JAKARTA, GRESNEWS.COM - Persaudaraan Perempuan Nelayan Indonesia (PPNI) mendesak pemerintah untuk mengakui keberadaan serta peran serta nelayan perempuan di Indonesia. Karena selama ini perempuan belum mendapatkan hal politik dari pemerintah, termasuk di dalam Undang-Undang Nomor 31 Tahun 2004, jo Undang-Undang Nomor 45 Tahun 2009 tentang Perikanan. "Negara harus merevisi UU Perikanan untuk mengakui peran perempuan nelayan," kata Ketua Presidium PPNI Jumiati, di Nyonya Dua Restoran, Cikini, Jakarta Pusat, Minggu (18/5).

Dikatakan Jumiati, perbedaan gender masih terjadi antara nelayan laki-laki dan perempuan. Padahal, selama ini partisipasi mereka cukup nyata dalam meningkatkan pendapatan masyarakat di sektor perikanan. Karena itu selain mendesak pemerintah mengakui peran nelayan perempuan, PPNI juga mendorong hadirnya pemerintah dalam mendukung produksi budidaya kelautan. Seperti menyediakan program, mengadakan pelatihan dan memasarkan hasil dari budidaya tersebut.

Tercatat, perempuan nelayan selama ini sudah menghasilkan beberapa produk hasil budidaya kelautan, seperti onde mangrove, kerupuk ikan, teh daun jeruju, udang dan ikan krispi, hingga kosmetik. PPNI juga mendesak pemerintah memprioritaskan anggaran kebijakan negara untuk menyejahterakan perempuan nelayan. "Karena selama ini modal mereka hanya dari swadaya masing-masing, dan belum ada bantuan nyata dari pemerintah," kata Jumiati.

Ketua Presidium Koalisi Rakyat Untuk Perikanan (KIARA) Armand Manila yang memfasilitasi pertemuan nasional tersebut mengungkapkan nelayan perempuan mempunyai kontribusi besar dalam menopang perekonomian keluarga nelayan. " Sebanyak 48% penghasilan keluarga nelayan berasal dari perempuan," kata Armand.

Lebih jauh ia berharap PPNI menjadi lokomotif gerakan perempuan nelayan di Indonesia. Ia juga berharap negara akan segera mengakui peran perempuan serta memprioritaskan kesejahteraan dan perlindungan di dalam kebijakan anggaran nasional dan daerah.
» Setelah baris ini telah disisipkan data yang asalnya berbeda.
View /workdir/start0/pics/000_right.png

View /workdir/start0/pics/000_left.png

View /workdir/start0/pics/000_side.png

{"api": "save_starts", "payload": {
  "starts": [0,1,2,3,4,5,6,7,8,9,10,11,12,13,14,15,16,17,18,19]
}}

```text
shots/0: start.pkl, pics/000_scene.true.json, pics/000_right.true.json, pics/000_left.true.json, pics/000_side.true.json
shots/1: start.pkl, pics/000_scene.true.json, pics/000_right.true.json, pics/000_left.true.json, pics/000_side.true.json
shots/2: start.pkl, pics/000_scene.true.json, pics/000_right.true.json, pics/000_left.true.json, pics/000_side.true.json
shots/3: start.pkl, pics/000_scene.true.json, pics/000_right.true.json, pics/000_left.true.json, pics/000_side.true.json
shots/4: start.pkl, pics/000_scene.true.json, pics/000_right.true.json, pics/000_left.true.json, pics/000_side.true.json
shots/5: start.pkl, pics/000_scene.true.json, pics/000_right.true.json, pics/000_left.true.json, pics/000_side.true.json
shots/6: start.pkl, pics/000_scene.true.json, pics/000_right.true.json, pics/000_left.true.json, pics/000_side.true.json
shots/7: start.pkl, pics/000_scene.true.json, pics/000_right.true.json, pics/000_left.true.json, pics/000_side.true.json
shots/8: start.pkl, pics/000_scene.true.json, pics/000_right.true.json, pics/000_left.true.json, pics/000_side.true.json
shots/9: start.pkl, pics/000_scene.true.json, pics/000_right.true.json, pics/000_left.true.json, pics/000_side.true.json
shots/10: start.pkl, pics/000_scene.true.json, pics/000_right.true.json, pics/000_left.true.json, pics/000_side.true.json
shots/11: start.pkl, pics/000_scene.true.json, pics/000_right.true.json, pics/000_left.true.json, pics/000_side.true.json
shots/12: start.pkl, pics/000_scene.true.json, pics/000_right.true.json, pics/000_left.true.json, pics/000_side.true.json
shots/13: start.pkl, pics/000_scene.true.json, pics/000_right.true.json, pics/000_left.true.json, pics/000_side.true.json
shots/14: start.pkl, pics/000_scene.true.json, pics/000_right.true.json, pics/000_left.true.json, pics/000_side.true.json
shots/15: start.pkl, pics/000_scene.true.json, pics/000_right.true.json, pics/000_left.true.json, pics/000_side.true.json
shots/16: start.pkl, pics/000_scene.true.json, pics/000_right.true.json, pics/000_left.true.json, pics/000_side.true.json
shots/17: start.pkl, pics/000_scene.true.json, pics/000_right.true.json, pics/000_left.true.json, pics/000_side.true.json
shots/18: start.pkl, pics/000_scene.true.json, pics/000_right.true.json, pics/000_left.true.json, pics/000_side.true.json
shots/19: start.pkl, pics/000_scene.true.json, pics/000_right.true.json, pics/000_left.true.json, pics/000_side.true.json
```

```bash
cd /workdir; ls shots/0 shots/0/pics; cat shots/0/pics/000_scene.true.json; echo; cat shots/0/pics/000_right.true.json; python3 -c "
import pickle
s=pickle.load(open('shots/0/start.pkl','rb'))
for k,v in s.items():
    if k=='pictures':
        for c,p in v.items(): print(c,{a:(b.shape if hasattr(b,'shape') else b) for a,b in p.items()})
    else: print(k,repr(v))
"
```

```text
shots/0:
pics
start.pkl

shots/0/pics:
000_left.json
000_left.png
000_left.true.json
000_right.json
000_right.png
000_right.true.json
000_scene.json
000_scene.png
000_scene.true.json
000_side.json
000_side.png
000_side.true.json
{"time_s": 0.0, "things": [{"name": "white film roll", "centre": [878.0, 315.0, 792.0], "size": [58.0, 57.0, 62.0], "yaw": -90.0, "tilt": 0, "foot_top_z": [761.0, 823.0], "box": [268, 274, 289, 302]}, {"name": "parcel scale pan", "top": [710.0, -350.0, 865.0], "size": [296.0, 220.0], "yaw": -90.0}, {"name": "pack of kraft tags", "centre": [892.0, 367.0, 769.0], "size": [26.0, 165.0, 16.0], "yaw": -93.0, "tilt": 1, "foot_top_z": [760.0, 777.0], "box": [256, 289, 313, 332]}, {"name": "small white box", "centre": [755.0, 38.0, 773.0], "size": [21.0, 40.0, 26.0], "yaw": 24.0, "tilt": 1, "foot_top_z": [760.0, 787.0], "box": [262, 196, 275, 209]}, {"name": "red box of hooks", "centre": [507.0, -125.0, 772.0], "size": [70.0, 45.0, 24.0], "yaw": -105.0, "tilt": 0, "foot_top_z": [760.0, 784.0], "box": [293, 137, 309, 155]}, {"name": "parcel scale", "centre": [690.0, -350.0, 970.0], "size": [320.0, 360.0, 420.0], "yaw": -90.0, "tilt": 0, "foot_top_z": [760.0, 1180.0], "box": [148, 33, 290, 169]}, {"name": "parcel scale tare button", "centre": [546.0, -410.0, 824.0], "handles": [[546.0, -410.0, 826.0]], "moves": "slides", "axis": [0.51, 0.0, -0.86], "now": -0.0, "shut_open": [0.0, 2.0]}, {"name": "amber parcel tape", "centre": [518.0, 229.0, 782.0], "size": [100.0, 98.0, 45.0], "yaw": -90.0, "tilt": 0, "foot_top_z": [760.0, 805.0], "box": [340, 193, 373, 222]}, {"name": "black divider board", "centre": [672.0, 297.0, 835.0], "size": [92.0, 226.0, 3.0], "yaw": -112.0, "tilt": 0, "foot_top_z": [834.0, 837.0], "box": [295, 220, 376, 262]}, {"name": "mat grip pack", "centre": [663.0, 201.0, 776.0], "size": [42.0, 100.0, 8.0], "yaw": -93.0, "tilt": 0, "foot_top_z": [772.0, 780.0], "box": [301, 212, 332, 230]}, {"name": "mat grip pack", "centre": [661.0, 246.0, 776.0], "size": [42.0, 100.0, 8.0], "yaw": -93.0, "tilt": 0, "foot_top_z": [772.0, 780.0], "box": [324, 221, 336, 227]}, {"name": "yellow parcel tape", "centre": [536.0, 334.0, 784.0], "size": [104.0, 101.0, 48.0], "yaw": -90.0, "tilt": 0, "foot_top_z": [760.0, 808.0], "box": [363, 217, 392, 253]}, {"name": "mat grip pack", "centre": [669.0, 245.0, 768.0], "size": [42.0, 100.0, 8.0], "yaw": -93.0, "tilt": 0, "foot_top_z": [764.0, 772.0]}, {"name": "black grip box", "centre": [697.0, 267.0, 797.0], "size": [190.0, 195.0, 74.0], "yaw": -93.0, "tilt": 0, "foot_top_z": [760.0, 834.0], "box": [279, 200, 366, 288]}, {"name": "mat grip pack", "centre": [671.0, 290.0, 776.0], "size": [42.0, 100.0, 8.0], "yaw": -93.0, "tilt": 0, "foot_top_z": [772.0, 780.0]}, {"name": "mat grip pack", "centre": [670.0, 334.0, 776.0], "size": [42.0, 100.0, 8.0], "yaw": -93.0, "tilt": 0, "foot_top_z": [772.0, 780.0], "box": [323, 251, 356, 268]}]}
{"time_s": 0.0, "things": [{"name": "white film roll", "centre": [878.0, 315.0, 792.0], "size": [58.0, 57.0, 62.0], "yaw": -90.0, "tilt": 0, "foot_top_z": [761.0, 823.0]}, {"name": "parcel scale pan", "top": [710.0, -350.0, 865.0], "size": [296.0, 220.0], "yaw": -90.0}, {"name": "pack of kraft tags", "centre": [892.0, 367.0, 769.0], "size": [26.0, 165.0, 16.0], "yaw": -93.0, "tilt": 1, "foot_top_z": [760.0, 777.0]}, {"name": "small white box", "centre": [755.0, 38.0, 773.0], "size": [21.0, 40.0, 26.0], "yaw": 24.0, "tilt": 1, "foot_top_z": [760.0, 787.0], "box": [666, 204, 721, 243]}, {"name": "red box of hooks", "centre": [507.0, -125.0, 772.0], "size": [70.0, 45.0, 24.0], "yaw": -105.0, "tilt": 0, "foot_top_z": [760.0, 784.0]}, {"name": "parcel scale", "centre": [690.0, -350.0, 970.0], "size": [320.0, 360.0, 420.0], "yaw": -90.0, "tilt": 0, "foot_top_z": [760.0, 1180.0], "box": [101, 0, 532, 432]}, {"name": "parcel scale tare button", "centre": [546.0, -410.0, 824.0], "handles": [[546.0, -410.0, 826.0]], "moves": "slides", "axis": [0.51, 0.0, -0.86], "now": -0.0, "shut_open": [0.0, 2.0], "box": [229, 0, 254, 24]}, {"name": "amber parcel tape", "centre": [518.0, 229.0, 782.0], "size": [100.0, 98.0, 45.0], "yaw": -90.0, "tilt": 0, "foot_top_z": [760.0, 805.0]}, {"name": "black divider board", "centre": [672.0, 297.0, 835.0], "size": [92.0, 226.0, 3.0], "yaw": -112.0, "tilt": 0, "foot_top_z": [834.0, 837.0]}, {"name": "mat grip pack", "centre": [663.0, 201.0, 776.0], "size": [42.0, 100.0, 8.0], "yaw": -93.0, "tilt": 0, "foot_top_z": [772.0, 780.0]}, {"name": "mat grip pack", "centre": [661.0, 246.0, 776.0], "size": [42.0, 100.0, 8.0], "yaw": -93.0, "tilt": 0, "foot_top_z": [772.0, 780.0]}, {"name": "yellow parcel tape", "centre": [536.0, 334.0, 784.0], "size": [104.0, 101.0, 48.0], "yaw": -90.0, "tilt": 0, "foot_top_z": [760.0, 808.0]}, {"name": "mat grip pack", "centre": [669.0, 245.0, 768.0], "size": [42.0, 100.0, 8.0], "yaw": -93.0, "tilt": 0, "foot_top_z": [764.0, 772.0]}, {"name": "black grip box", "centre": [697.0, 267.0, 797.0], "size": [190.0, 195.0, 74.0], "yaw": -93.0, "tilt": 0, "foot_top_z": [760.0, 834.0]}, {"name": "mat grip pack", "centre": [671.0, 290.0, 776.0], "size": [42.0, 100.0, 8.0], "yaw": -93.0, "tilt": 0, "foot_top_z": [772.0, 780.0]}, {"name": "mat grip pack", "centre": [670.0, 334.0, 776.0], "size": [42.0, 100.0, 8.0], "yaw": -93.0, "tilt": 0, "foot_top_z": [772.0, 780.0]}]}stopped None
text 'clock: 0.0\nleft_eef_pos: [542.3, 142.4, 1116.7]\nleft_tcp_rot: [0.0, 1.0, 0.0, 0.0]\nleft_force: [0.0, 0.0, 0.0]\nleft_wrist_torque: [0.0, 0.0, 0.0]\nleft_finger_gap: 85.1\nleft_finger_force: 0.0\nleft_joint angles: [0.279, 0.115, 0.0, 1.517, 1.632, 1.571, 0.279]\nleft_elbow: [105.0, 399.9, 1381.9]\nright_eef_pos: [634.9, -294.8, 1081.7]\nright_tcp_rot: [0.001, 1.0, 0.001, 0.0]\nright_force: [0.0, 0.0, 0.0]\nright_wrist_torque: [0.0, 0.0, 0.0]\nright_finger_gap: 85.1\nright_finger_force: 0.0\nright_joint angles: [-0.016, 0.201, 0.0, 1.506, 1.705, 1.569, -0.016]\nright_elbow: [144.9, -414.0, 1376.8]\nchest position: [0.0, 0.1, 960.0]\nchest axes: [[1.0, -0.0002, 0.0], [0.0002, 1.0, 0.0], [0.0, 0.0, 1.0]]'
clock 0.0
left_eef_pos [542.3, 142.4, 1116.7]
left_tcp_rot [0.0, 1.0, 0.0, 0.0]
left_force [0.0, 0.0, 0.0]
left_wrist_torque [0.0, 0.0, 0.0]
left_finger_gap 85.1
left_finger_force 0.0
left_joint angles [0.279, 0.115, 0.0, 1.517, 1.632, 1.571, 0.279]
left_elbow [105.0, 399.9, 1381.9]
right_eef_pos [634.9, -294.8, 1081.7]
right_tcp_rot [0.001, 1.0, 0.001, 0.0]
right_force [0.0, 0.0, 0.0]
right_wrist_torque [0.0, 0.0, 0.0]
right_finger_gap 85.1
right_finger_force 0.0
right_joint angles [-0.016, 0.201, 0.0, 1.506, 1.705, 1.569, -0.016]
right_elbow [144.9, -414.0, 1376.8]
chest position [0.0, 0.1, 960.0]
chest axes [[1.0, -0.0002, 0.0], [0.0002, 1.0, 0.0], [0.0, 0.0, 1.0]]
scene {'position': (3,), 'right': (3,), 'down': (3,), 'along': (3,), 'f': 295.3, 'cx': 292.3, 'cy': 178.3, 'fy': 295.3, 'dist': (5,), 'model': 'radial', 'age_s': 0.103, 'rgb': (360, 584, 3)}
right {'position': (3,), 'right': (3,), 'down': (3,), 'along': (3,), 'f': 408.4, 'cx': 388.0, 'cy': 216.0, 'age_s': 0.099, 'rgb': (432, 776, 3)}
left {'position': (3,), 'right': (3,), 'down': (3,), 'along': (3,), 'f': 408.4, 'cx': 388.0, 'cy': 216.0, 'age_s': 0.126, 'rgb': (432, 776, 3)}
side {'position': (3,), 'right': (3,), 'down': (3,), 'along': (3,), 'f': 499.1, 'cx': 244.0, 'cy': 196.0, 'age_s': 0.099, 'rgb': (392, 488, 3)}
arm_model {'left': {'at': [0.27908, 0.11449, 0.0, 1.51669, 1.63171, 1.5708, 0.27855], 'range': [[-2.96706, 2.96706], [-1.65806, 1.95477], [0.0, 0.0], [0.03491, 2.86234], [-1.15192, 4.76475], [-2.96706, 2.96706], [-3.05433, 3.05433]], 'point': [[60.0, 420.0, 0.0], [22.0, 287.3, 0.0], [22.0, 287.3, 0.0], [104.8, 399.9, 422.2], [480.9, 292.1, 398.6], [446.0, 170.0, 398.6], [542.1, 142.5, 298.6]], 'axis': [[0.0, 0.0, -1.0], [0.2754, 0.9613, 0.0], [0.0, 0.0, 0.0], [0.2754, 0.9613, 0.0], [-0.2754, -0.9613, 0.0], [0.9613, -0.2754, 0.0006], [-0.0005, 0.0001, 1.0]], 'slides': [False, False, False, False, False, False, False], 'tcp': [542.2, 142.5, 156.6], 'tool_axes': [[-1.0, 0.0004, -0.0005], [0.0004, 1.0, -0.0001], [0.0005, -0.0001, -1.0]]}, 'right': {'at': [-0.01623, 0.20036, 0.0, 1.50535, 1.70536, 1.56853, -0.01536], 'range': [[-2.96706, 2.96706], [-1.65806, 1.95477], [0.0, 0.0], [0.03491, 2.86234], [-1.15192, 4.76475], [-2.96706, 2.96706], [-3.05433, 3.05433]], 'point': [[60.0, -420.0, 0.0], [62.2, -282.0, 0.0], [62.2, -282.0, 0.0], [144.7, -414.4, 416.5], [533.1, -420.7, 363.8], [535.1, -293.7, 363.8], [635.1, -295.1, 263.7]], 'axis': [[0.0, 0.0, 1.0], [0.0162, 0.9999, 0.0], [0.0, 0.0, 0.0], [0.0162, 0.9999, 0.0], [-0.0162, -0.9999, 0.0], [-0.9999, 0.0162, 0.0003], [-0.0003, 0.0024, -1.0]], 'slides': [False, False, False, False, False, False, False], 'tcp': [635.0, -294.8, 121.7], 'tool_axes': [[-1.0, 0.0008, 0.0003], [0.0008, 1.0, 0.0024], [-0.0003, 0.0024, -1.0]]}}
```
Konferensi pers ini adalah hasil dari pertemuan nasional PPNI di wisma PGI, Jakarta pada 14-16 Mei 2014 lalu. Dalam pertemuan ini hadir 15 kelompok pertemuan nelayan dari berbagai daerah seperti Langkat dan Serdang Bedagai (Sumatera Utara), Bumi Dipasena, Tulang Bawang (Lampung), Indramayu, Jepara, Demak, Batang, serta berbagai daerah di Sulawesi dan Lombok.